Как вы уже знаете из моих предыдущих писем, я ищу работу в частных учебных заведениях. Немного французского, немного латыни, несколько неуправляемых подростков — и я почувствую себя более или менее удовлетворенным. Естественно, на мне бы воду возили все кому не лень, но зато я избежал бы этого скатывания вниз на русский манер: откровенность, цинизм, отчаяние и вызов… И поверьте, я очень редко когда бываю доволен собой. Как только у меня появятся какие–нибудь новости, я немедленно сообщу вам.
Надеюсь, я скоро напишу вам.
Искренне ваш
Жан Мари».
«Мой дорогой друг!
Нет, новостей у меня никаких нет, по крайней мере таких, на какие вы надеетесь. Я вам пишу, во–первых, оттого, что уже привык постоянно беседовать с вами, а во–вторых, потому, что у меня произошло небольшое событие, совсем крохотное, по правде говоря, но доставившее мне удовольствие, что уже само по себе вполне заслуживает быть отмеченным. Совершенно случайно — но в метро такие случайности неизбежны, половина города едет в одну сторону, другая половина в другую, — я повстречал своего старого знакомого Эрве Ле Дюнфа. Мы с ним немного посидели, выпили, и он пообещал мне, если удастся, помочь с работой. Вот почему я пишу вам о нем.

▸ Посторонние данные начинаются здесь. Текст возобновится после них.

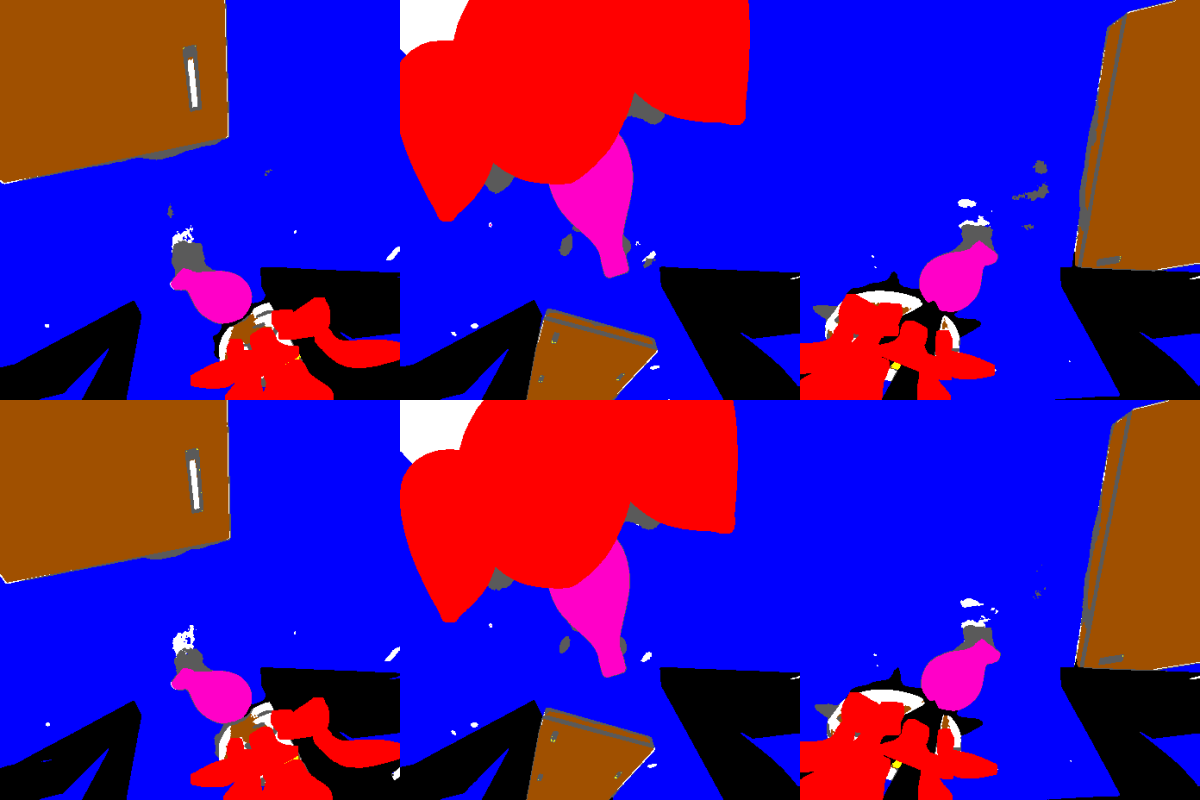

Ему около тридцати, и он управляет транспортным предприятием, дела которого идут вроде бы очень успешно. Этот Ле Дюнф оживил в моей памяти эпизод из моей прошлой жизни. Я полагал, что уже навсегда поставил на ней крест, но воспоминания оказались более живучими, нежели я думал. Вы, без сомнения, помните, что я возглавлял в Рене небольшой кружок, целью которого являлось изучение бретонских культов от древних времен до наших дней. Раз в неделю мы собирались у меня в комнате. Нас было немного, семеро или восьмеро. Как же это было давно! Моим ученикам было кому чуть меньше, кому чуть больше восемнадцати. Ну и как водится в этом возрасте, всех обуревала жажда знаний. Но в то время, когда я всматривался в прошлое взглядом историка — и историка уже поколебленного в своей вере, хотя мне еще тогда не было об этом известно, — эти мальчики, находившиеся под влиянием одного из своих товарищей (фамилию я забыл, зато имя помню точно — Ронан. Его семья принадлежала к небогатому, но старинному аристократическому роду… Ронан, как его… Впрочем, не важно!), эти мальчики интересовались скорее будущим Бретани, представлявшимся им в самом утопическом виде. Я попытался предостеречь их от ошибок. Они все очень любили меня и верили. А Эрве особенно. Он был на редкость податлив, и между мной и Ронаном завязалась скрытая борьба за влияние над ним. Мне хотелось помешать Эрве наделать каких–нибудь непоправимых глупостей. Но этот Ронан оказался редким упрямцем.
Мои опасения, увы, оказались ненапрасными! Ронан убил комиссара полиции. Темная история, вызвавшая целую бурю страстей как справа, так и слева. Я не стану вдаваться в подробности. Скажу только, что беднягу приговорили к пятнадцати годам лишения свободы. Эрве, а он человек несомненно тактичный, лишь вскользь упомянул о прошлой беде. Говорят, его друга уже освободили, что мне было очень радостно услышать, поскольку я искренне уважал Ронана.